Like many renovation projects, Tracy and Paul Morris' home spruce-up turned out to be more comprehensive than they expected. The St Heliers house they bought three years ago was billed as "Tuscan style". This wasn't really to the Morris' taste, so fresh paint and carpet were always part of theprogramme. But what eventuated, as with so many renovations, was a top-to-toe transformation.
With their son Jack, now 5, Tracy and Paul had been looking for a new family home and this one, with its large garden and pool, "ticked a lot of boxes". It faces due north and is on a quarter of an acre, with sea views. Located on an "off shoot" of Kohimarama Rd, with a wedge of park between it and the main road, the bones of this house suited them perfectly.
"The proportions in this house are brilliant," Tracy says. She understands it was a bungalow originally built in the 1950s, with a carport out the front. "Then, in the 1990s, someone added an extra level and extended it here and there."
After living in the house for 18 months, Tracy and Paul repainted the Italianate colours of the bagged brick exterior a crisp white, replaced the joinery and added double glazing. Working to a design by architect Paul Clements, they also removed an entry void, adding an extra room, and replaced wrought-iron balustrades with glass.
Tracy and Paul have family living overseas and the layout of this home works well when they come to stay. Three bedrooms, a full bathroom and a powder room are in one wing on the ground floor. "It sounds a bit hoity toity to call it a guest wing, but that's what it is, really."
The rest of the ground floor is dedicated to living spaces, which wrap around a tiled patio and the revamped pool area, with French doors leading outside. Jack's playroom is a bright, fun space with removable wall decals. The formal living and dining areas flow into the casual living and dining zones. The kitchen, with feature tiles, is streamlined, thanks in part to a combined scullery/laundry which in itself is the size of most kitchens. In the kitchen proper, there's an induction cooktop and double Gaggenau ovens.
Image 1 of 7: Couple took on more than they bargained for with this St Heliers renovation project. Photos / Ted Baghurst
Upstairs, there's a spare bedroom, a tiled family bathroom with a standalone bath and Jack's sunny bedroom, which opens on to a balcony shared with his parents' master bedroom. Tracy found the fabric for Jack's blue geometric curtains on a Canadian TV show. Although the Morris home looks as if it's had an interior designer's hand involved, Tracy has done it all herself.
The master suite is enormous -- from the bedroom, through to the dressing room and en suite. Distinctive antique timber-and-glass doors leading into the bedroom have been retained from the home's previous incarnation. "Word has it they were shipped over from France," Tracy says.
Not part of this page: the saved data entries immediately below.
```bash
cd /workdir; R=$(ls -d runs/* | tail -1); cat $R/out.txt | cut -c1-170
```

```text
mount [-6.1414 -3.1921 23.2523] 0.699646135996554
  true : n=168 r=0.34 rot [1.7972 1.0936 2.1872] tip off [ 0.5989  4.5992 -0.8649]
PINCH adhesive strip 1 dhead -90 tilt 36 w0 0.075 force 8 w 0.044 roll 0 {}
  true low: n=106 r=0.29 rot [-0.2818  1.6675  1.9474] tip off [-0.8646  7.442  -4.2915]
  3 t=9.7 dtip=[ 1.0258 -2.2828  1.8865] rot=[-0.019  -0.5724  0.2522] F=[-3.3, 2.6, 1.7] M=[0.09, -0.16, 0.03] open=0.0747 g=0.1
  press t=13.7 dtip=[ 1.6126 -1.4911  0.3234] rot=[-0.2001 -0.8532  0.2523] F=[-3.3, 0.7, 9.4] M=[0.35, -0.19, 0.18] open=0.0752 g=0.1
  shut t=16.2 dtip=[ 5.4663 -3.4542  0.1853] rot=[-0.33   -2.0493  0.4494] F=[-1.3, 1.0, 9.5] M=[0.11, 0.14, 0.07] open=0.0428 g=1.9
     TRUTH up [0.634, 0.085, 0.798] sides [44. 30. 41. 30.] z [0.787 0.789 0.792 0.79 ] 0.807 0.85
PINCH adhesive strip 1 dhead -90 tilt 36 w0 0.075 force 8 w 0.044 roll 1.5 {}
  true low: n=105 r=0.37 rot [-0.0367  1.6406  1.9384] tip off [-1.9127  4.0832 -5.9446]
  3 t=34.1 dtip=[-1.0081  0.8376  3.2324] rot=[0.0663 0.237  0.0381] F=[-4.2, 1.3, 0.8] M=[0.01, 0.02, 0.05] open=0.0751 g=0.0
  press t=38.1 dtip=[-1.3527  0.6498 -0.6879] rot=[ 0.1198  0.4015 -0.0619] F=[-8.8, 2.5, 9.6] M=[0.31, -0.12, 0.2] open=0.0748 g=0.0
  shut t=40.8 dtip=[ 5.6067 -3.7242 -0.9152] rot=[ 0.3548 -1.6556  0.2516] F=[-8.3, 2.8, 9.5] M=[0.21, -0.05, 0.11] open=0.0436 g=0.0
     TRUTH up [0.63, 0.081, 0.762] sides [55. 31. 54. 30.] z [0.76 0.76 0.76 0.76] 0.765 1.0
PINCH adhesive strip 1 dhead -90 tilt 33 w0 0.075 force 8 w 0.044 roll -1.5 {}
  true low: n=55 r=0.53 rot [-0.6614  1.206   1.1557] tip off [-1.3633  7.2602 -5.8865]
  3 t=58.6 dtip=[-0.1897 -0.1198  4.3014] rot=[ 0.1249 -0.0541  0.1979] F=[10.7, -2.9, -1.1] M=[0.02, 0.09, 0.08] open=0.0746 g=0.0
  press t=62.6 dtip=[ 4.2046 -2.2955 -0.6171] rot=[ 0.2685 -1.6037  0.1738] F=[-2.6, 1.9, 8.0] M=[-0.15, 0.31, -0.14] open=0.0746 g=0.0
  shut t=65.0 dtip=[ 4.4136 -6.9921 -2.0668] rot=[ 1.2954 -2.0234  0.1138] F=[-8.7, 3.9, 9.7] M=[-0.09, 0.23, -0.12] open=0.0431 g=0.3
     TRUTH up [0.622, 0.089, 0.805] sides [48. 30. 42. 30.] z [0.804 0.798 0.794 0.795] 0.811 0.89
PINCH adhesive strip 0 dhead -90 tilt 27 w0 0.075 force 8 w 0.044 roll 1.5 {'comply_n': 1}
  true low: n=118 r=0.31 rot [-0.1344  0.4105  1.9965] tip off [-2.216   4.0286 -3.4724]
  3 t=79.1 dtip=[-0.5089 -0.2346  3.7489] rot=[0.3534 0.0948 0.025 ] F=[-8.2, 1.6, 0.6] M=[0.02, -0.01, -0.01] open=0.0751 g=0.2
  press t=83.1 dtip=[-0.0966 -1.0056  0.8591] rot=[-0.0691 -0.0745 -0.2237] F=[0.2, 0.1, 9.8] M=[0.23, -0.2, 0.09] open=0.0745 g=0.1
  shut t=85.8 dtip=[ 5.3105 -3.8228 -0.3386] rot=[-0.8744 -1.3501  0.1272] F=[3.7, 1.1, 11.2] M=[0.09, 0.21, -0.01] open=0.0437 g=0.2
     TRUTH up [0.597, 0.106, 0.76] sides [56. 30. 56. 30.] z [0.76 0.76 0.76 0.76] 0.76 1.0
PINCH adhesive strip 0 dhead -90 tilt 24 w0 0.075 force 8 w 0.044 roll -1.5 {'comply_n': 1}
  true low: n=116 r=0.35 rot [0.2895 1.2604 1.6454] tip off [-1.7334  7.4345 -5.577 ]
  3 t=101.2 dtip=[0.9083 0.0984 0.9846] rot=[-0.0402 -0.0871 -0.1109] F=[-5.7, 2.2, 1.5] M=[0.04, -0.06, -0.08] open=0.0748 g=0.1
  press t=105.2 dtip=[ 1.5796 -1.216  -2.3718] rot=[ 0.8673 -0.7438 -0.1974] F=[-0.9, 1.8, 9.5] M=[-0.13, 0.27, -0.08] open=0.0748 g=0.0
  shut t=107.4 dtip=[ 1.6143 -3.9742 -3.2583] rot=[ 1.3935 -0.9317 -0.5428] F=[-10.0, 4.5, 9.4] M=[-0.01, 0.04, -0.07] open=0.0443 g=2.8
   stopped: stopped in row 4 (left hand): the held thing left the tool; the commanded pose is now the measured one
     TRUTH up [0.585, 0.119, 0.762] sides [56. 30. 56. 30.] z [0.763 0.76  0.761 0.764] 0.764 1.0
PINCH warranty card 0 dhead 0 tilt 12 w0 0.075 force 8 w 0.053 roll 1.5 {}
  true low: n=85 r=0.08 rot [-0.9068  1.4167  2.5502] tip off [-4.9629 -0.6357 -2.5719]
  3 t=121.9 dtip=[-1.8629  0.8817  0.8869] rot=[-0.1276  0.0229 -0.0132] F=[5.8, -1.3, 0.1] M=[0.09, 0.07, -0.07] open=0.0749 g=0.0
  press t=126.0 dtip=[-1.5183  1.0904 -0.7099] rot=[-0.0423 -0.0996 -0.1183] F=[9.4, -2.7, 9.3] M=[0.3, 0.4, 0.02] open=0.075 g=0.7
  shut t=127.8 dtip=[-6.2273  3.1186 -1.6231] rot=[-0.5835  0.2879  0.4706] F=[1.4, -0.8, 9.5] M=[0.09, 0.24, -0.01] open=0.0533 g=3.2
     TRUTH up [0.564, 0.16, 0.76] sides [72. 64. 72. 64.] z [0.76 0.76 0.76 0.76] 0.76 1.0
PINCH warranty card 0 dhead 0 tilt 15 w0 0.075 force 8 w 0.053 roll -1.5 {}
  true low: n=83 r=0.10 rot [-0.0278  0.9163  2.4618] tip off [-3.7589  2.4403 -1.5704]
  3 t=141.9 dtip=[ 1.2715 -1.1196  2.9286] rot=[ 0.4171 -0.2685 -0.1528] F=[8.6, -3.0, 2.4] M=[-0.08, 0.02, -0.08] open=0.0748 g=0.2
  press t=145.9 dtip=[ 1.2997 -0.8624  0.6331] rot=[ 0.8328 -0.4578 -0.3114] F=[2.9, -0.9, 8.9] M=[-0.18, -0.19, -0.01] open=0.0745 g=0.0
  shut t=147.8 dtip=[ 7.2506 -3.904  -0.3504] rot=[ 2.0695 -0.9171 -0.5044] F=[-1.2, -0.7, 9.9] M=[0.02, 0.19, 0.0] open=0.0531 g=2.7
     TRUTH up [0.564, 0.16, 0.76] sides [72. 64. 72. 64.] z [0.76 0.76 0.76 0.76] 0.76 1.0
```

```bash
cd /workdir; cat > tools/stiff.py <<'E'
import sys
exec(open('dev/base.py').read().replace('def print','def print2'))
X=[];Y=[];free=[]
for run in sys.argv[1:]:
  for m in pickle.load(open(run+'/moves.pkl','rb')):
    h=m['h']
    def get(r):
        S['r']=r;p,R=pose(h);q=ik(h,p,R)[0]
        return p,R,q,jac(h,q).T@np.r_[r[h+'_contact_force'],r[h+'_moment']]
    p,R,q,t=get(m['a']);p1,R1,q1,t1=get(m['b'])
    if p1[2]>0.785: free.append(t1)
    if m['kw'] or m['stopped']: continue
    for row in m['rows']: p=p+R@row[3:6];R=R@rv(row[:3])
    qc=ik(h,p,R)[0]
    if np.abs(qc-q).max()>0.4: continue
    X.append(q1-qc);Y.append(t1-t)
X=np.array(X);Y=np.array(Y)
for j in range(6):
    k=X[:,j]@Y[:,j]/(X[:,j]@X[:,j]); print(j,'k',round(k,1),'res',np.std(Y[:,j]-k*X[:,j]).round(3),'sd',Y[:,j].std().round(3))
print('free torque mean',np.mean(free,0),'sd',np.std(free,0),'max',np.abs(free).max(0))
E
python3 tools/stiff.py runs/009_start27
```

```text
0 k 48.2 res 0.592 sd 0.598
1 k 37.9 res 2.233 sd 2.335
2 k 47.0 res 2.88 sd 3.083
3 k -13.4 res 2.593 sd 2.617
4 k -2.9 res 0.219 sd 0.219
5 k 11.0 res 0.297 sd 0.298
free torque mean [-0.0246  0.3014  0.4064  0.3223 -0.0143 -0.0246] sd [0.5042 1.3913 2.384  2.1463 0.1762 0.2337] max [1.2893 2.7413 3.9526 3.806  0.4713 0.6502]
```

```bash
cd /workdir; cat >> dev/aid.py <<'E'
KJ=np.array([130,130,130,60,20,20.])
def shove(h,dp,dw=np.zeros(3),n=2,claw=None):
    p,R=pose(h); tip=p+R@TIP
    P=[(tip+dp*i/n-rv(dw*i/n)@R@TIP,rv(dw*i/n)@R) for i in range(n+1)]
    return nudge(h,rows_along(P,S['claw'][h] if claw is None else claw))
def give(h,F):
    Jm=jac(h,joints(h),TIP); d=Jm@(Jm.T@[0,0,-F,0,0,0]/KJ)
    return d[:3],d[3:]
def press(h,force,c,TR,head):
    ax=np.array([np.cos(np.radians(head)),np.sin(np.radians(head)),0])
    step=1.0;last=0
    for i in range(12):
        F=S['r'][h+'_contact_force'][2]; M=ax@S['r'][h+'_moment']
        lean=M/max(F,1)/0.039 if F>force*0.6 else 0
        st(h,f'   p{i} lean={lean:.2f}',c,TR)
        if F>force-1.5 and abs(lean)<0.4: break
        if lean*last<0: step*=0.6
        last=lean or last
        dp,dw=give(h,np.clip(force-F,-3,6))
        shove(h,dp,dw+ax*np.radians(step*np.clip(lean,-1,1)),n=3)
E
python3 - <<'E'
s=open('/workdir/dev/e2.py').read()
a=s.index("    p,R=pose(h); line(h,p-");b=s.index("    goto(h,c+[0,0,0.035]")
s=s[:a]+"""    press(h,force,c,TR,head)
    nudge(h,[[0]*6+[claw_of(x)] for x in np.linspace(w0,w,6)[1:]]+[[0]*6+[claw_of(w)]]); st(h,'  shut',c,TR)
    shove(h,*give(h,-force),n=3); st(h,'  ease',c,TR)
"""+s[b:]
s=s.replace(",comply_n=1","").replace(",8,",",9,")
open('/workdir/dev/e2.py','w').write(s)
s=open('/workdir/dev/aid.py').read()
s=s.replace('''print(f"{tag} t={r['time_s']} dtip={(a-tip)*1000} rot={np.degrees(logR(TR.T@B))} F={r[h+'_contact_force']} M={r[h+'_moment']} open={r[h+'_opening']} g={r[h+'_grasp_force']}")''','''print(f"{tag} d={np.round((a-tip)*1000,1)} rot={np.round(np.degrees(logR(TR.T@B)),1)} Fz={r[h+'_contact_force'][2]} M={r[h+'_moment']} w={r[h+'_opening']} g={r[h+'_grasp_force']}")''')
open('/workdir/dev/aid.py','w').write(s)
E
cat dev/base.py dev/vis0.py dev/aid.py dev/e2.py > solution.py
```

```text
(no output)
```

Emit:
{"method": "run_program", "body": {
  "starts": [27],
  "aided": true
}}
Outside in the garden, the layout has been simplified to make it more family-friendly. Tracy and Paul removed a petanque court and formal Italianate hedging from a section of lawn below the pool. They added a retaining wall to make it more level and included a sunken trampoline, which Tracy says everyone loves bouncing on.
They built a new cedar secure-entry fence and gate at the front of the property, where there is off-street parking for four cars.
But now, after enjoying their renovated home for a year and a half, the Morris family is hankering for a new project. "We would like to build from scratch," Tracy says. "That would be ideal."